The son of Bangladesh’s detained former Prime Minister Sheikh Hasina Wazed says military personnel in Dhaka are intimidating his mother’s attorneys and he worries she will not get justice.
Bangladesh’s military-backed interim government accuses Mrs. Hasina of extorting about $411,000 from a businessman during her term in office from 1996 to 2001. She is also accused in the killings of four political rivals. Her July 16 arrest in Dhaka sparked protests.
The interim government took control of Bangladesh in January following a dispute between Mrs.
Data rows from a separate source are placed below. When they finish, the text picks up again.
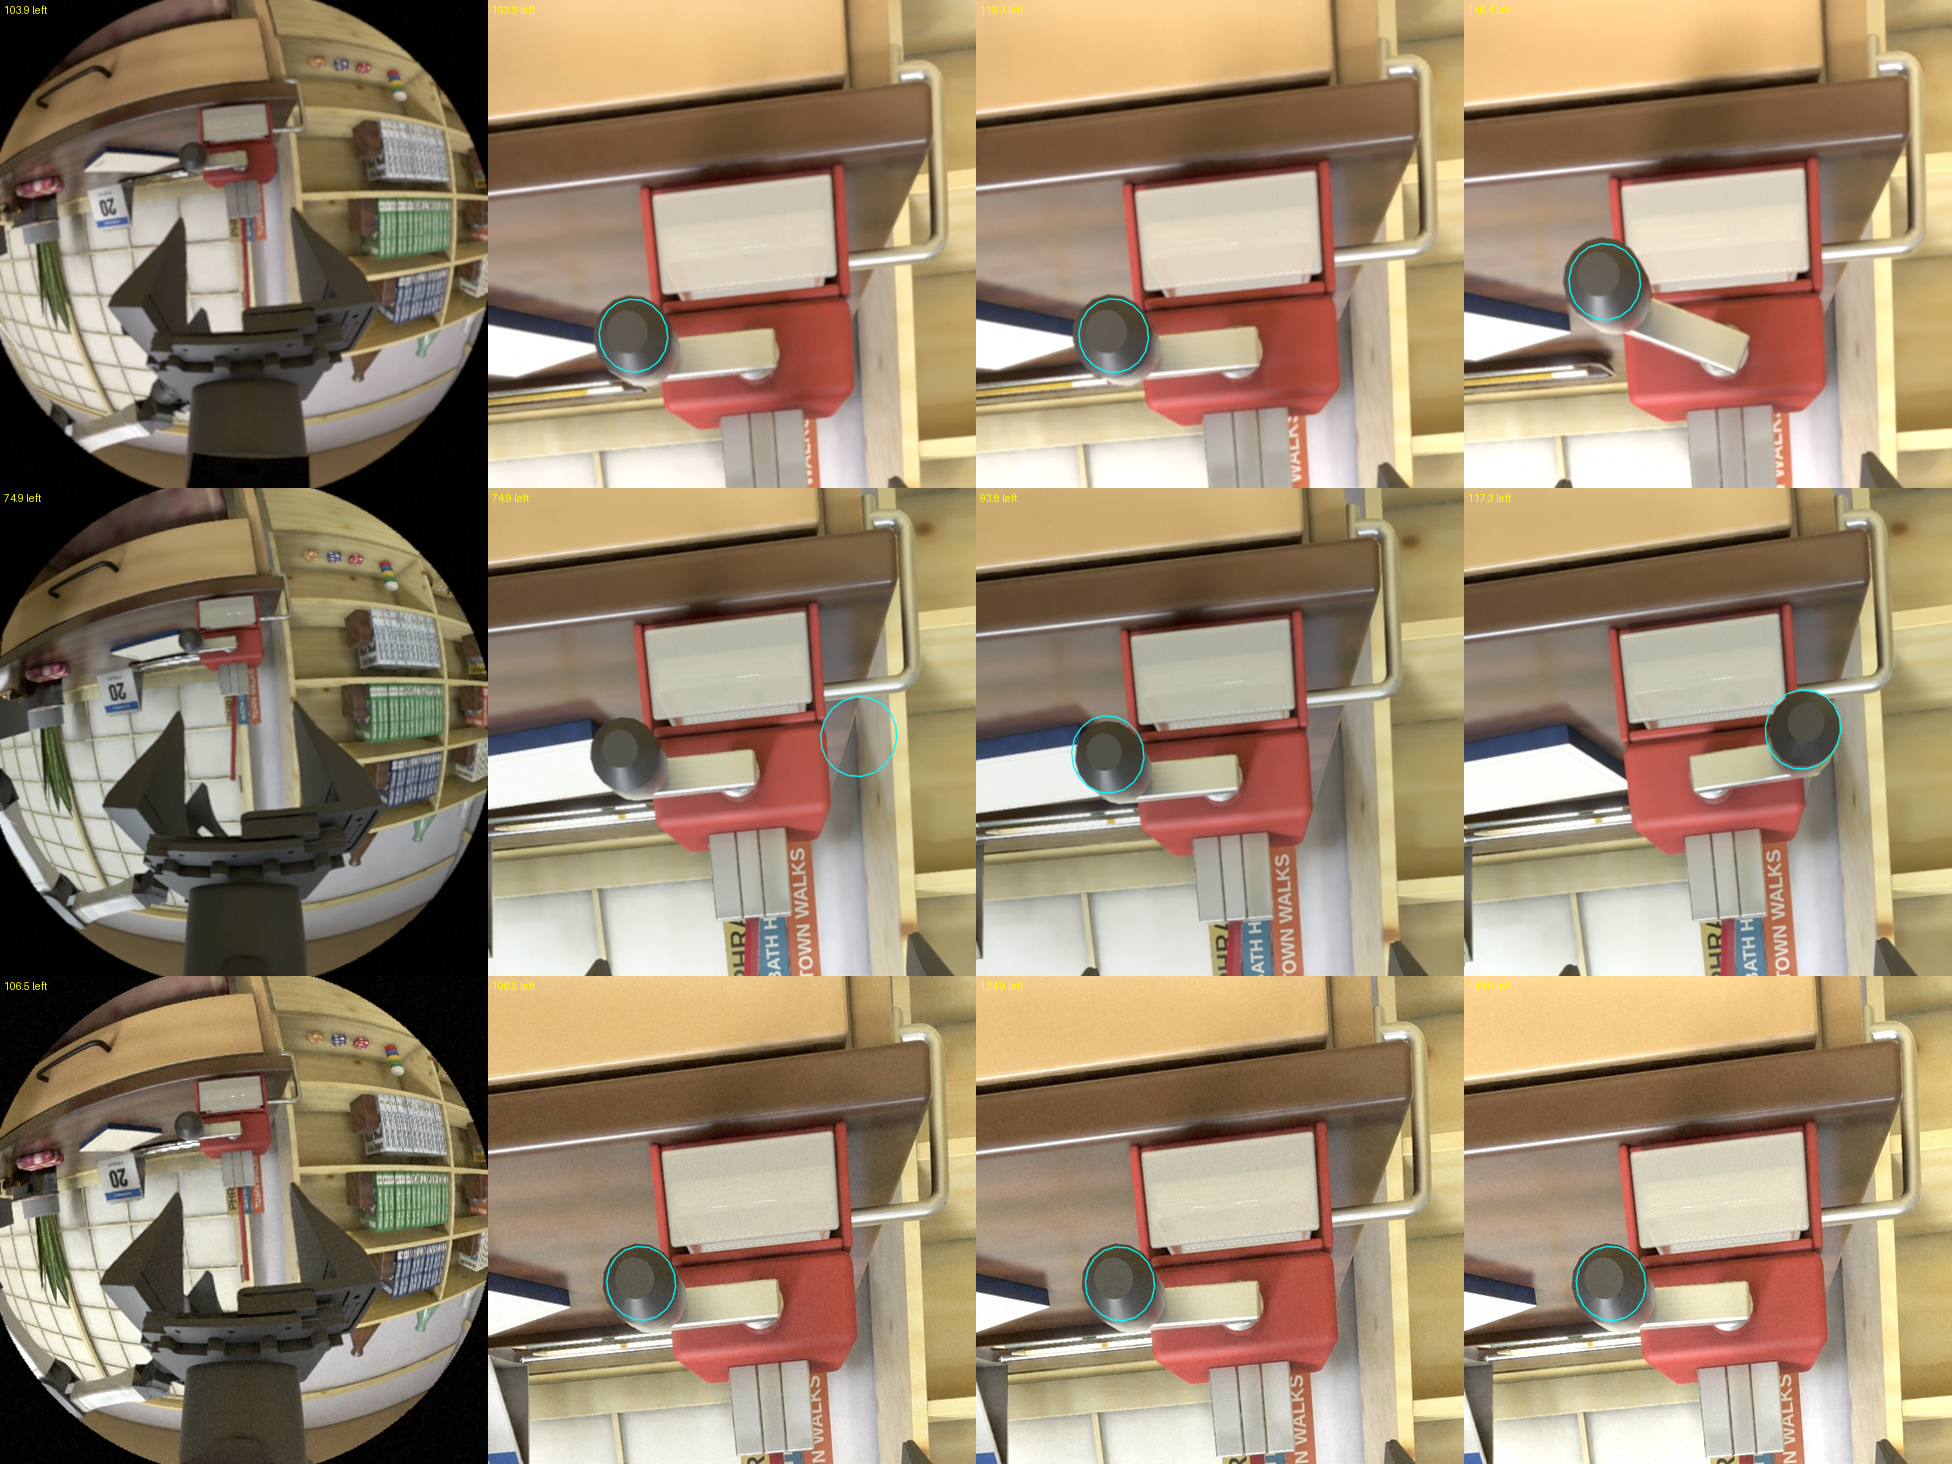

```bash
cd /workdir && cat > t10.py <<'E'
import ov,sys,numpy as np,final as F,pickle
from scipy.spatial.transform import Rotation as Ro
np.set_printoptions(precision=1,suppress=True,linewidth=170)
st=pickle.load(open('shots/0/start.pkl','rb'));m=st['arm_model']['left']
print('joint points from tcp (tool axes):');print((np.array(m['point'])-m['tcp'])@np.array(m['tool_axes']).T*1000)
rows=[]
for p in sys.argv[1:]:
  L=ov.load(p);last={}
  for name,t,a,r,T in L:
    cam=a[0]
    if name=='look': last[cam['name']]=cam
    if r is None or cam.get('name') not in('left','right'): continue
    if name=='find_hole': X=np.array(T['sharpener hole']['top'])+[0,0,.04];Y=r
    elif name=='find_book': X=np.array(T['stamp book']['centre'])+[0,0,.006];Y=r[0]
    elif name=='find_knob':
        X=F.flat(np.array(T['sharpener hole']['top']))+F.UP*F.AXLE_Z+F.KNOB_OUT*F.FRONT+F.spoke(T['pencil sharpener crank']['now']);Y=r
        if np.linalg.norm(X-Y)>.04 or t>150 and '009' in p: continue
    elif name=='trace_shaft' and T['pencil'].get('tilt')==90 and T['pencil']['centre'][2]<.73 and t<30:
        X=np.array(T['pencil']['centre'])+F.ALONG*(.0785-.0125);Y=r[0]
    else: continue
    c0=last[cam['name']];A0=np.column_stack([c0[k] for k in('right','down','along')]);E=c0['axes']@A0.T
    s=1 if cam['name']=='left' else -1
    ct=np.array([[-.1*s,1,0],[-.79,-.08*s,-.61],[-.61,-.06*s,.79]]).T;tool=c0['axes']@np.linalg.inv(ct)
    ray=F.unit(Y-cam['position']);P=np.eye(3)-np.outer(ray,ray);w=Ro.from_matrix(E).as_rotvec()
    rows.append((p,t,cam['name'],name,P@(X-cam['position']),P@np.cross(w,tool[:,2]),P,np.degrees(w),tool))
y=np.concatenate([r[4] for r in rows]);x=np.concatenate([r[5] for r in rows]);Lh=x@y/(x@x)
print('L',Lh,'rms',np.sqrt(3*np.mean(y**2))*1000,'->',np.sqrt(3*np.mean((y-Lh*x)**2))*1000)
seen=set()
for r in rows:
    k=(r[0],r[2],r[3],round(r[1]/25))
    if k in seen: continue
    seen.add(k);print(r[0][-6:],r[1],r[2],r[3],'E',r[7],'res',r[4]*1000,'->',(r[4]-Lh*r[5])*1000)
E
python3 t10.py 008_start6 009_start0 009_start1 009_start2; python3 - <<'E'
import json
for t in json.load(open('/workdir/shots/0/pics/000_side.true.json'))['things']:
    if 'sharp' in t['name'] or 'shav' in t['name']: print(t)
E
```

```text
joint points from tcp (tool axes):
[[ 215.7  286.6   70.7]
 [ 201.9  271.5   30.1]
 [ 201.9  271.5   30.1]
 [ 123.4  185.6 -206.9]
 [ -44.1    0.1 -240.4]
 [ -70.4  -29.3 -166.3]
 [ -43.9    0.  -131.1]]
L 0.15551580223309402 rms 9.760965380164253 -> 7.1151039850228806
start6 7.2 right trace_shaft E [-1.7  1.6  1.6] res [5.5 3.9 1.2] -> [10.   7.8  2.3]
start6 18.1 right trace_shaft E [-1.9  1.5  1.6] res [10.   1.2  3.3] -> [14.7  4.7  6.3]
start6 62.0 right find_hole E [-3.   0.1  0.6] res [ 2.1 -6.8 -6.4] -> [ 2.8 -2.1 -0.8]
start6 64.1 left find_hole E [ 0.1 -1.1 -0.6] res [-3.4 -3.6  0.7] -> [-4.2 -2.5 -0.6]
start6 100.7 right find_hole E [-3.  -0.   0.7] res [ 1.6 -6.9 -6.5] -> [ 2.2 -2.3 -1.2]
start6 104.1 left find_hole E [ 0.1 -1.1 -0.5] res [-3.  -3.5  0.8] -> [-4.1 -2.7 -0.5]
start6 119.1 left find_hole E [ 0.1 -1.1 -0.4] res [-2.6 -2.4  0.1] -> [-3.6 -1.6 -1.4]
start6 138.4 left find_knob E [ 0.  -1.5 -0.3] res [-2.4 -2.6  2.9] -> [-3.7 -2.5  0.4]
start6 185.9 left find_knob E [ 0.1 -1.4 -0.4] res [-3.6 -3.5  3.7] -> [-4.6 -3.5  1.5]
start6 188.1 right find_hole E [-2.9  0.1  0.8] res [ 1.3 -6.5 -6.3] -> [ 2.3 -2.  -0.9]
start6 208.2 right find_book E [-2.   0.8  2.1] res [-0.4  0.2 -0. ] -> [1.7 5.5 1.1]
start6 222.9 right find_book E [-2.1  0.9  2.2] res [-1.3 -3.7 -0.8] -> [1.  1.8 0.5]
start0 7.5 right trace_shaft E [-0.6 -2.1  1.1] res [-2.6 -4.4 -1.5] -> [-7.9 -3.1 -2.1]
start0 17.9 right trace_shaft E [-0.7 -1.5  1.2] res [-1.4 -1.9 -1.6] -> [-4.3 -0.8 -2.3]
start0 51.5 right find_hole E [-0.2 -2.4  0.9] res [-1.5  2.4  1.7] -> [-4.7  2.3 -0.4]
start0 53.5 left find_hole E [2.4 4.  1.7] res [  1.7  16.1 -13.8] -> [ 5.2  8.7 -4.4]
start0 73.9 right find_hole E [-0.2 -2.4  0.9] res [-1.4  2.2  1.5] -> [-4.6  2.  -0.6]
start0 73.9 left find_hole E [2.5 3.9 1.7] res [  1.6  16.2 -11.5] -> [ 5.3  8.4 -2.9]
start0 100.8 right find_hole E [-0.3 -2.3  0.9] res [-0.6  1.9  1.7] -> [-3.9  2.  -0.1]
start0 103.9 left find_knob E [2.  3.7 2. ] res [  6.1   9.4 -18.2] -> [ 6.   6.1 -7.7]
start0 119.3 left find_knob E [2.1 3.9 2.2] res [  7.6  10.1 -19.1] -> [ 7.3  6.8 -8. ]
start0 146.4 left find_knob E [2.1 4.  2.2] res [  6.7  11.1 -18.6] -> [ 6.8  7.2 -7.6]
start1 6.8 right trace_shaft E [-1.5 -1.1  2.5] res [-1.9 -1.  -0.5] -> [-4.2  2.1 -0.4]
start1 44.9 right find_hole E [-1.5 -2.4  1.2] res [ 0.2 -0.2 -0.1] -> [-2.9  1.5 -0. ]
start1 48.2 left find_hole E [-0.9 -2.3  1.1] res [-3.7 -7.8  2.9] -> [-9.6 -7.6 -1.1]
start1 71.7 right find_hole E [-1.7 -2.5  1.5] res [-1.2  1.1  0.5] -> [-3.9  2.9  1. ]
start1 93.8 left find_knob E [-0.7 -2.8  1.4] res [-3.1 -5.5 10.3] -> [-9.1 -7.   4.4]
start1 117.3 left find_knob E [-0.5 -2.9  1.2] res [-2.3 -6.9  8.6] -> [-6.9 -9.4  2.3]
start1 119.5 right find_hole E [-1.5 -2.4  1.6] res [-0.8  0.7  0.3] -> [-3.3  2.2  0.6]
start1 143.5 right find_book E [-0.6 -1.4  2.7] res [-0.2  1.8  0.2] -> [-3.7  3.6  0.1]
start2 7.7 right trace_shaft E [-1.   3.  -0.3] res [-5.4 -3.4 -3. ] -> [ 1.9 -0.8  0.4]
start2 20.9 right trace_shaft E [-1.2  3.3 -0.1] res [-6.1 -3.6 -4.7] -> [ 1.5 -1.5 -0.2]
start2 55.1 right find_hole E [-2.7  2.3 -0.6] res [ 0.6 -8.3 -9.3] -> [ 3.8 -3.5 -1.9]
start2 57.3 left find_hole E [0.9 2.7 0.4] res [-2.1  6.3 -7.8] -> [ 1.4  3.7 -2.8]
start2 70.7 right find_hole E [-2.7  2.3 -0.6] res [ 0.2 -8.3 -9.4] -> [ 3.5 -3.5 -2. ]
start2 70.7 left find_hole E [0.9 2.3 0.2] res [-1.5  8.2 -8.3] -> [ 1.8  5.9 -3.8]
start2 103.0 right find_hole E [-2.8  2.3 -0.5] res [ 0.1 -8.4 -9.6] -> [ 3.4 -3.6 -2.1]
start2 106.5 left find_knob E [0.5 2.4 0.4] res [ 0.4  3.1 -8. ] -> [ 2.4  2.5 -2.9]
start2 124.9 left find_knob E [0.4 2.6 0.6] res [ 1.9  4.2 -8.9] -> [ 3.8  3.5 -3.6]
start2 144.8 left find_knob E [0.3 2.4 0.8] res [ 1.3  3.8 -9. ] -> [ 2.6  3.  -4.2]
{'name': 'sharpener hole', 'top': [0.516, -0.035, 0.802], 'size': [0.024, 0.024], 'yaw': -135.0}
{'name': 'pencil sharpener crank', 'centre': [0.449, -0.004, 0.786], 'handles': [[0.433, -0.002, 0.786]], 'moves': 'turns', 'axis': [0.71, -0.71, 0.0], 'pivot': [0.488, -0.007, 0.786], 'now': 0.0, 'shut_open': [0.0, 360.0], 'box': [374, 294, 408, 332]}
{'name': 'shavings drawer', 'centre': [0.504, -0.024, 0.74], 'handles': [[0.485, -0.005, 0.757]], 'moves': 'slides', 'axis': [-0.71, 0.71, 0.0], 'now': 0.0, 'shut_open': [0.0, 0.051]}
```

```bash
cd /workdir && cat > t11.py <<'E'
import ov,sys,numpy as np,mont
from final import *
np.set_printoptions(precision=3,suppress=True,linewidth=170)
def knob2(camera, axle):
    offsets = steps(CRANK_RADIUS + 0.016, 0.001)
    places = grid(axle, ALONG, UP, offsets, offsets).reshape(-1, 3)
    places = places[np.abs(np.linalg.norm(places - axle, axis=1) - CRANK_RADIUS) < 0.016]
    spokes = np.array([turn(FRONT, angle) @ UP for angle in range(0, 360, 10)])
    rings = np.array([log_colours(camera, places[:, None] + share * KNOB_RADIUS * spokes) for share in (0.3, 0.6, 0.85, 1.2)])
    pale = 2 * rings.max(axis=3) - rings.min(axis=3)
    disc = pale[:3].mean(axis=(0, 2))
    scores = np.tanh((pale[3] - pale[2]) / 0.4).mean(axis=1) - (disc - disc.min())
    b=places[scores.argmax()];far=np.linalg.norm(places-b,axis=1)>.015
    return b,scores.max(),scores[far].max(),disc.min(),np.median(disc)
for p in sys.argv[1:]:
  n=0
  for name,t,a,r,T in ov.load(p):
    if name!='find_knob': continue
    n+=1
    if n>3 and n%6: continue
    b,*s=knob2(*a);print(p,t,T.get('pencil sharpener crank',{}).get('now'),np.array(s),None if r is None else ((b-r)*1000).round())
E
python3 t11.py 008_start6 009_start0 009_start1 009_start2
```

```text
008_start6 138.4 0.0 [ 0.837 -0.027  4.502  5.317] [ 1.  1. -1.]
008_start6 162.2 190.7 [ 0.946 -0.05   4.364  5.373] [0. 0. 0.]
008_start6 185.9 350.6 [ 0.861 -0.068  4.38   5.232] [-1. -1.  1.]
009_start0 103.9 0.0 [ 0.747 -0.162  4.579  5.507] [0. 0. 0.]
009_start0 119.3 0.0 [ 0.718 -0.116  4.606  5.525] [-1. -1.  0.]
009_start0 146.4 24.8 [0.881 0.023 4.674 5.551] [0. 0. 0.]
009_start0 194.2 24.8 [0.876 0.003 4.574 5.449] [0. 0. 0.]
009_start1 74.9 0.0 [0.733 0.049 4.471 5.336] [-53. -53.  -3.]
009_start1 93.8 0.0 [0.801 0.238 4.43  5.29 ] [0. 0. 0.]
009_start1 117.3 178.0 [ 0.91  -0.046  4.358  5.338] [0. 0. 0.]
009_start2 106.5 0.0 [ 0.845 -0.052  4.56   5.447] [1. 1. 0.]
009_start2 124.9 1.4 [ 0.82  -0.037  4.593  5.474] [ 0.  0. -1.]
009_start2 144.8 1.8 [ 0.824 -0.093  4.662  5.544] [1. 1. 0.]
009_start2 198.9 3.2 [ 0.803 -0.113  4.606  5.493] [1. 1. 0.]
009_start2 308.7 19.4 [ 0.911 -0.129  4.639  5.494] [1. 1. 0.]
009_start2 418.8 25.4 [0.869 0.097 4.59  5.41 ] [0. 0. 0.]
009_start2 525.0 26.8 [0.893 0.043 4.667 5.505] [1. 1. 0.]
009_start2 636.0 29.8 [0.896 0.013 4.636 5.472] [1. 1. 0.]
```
Hasina’s Awami League and the Bangladesh Nationalist Party, which led to deadly street battles.
Sajeeb Wazed, a consultant based in the Washington area, told The Washington Times his mother is being confined in an apartment where “she is not allowed access to telephones or any other means of communication.”
He said his mother’s attorneys told him that all judges, including those on the Supreme Court, “are now either handpicked or threatened and intimidated into issuing predetermined rulings.”
A spokesman for the Bangladeshi Embassy in Washington, Sheikh Mohammed Belal, refuted Mr. Wazed’s charges. “This is a legal, criminal issue,” he said. “She faces definite charges of extortion, and will be tried in an open, transparent court.”
Mrs. Hasina is the daughter of Sheikh Mujibur Rahman, Bangladesh’s first prime minister who led the nation to independence from Pakistan in 1971.
A source close to Mrs. Hasina said from Dhaka that the government decided to try her under the “Emergency Power Rules 2007,” thereby depriving her of the due process of law, a fair trial and justice.
Mrs. Hasina’s counsel, Abdul Matin Khasru, told reporters in Dhaka on Friday that the former leader “has expressed her apprehension that she may not get justice … she also fears that an in-camera trial might be arranged.”
In London, some British Parliament members sent a letter to the Times newspaper last week, calling on Bangladeshi authorities to release Mrs. Hasina on bail so that she can prepare her defense.
The military-backed government has not spared top politicians in its anti-corruption crusade.
Mrs. Hasina’s bitter rival, Bangladesh Nationalist Party leader and former Prime Minister Begum Khaleda Zia, also faces criminal charges and is ordered to appear before a court by Aug. 26 on tax-evasion accusations.